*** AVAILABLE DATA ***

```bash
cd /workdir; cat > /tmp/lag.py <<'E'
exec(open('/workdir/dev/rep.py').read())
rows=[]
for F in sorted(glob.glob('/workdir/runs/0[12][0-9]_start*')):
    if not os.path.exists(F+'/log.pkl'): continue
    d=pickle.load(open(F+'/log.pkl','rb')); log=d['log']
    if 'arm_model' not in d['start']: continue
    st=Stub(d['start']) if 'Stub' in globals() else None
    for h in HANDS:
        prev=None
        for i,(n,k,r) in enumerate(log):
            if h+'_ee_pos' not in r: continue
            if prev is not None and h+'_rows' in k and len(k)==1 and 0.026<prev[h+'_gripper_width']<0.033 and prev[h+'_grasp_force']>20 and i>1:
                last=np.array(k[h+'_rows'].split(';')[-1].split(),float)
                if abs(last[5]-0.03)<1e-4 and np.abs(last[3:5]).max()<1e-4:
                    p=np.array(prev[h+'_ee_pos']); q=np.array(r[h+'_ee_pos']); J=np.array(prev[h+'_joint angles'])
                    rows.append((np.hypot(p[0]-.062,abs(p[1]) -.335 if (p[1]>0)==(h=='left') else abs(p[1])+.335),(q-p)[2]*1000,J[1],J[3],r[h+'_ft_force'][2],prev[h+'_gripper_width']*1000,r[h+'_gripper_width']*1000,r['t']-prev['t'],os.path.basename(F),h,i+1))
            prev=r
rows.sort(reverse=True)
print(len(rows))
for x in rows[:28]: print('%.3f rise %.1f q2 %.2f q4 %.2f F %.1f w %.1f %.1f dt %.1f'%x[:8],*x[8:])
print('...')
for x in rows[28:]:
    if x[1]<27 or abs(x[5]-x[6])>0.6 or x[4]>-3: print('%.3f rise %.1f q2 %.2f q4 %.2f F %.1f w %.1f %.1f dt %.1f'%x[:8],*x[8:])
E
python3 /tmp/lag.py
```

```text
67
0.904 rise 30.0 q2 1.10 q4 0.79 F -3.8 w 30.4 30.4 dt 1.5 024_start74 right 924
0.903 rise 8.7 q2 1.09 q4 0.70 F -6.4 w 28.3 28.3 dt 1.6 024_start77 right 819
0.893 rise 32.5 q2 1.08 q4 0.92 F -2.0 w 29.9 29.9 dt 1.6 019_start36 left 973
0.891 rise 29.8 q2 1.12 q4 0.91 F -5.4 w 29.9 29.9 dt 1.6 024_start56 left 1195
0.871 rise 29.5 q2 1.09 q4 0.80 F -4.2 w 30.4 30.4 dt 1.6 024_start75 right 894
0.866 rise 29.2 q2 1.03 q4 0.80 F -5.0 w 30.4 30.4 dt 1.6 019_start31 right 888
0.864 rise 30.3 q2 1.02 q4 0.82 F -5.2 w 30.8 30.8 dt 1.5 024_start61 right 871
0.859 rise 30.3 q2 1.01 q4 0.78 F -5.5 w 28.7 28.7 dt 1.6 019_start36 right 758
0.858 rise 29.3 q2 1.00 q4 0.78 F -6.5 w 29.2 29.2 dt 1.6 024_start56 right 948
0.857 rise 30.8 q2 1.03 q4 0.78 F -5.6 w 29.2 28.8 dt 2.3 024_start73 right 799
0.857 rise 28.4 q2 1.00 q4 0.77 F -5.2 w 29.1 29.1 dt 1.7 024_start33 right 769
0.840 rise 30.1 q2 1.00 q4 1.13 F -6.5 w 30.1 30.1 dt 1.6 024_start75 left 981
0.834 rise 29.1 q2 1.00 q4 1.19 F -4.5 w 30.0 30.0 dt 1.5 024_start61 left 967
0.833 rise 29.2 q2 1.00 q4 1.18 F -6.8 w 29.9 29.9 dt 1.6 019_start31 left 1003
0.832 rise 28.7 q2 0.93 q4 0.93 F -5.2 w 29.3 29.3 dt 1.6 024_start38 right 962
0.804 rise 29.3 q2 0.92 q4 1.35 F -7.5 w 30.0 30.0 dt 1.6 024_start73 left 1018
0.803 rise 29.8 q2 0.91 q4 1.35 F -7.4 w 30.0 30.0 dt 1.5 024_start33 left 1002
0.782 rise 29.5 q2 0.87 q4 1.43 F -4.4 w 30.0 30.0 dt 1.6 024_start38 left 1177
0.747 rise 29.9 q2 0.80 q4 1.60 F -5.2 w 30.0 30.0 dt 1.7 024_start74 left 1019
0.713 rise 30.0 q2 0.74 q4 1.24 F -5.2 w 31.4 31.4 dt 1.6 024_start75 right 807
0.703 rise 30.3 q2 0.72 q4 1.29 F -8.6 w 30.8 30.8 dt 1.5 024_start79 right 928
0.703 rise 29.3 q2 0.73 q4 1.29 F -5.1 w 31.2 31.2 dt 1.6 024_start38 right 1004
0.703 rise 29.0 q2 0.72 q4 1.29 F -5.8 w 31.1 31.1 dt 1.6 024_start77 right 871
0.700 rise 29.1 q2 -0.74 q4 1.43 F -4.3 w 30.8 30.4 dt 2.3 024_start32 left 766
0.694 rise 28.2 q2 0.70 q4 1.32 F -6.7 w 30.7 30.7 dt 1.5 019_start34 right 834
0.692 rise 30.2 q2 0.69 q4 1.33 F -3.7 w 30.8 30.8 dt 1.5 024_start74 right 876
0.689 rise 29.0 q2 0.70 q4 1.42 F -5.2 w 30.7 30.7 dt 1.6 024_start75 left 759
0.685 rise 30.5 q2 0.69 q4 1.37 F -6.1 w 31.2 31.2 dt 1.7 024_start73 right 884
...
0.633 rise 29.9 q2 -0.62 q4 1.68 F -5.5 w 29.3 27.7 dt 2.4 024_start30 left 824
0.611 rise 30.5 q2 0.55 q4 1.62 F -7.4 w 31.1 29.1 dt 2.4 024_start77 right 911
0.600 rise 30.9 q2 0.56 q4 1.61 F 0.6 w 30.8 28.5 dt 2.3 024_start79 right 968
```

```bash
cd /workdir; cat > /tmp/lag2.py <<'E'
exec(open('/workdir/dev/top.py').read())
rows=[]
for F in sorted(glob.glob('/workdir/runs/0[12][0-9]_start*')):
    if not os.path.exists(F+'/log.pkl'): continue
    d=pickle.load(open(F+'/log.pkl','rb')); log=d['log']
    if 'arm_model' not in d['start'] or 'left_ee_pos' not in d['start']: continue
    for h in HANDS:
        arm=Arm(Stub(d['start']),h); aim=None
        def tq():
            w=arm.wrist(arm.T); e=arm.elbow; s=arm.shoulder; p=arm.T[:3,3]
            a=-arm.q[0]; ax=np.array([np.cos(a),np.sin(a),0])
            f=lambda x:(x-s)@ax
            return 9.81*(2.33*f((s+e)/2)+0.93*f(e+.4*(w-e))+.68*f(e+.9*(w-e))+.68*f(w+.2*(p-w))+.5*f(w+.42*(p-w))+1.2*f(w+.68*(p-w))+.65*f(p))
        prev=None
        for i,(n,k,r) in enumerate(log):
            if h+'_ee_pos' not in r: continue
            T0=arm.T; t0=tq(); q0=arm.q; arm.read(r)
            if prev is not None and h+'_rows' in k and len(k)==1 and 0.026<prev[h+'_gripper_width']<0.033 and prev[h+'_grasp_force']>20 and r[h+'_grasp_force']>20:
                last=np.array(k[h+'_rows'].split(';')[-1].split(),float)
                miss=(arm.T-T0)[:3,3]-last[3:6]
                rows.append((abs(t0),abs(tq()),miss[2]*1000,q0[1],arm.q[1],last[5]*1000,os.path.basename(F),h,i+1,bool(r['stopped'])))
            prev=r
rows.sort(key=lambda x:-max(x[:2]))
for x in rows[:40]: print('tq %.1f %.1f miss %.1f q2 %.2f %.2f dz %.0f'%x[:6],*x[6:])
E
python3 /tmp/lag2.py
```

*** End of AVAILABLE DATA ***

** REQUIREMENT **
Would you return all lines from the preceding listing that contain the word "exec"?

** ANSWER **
exec(open('/workdir/dev/rep.py').read())
exec(open('/workdir/dev/top.py').read())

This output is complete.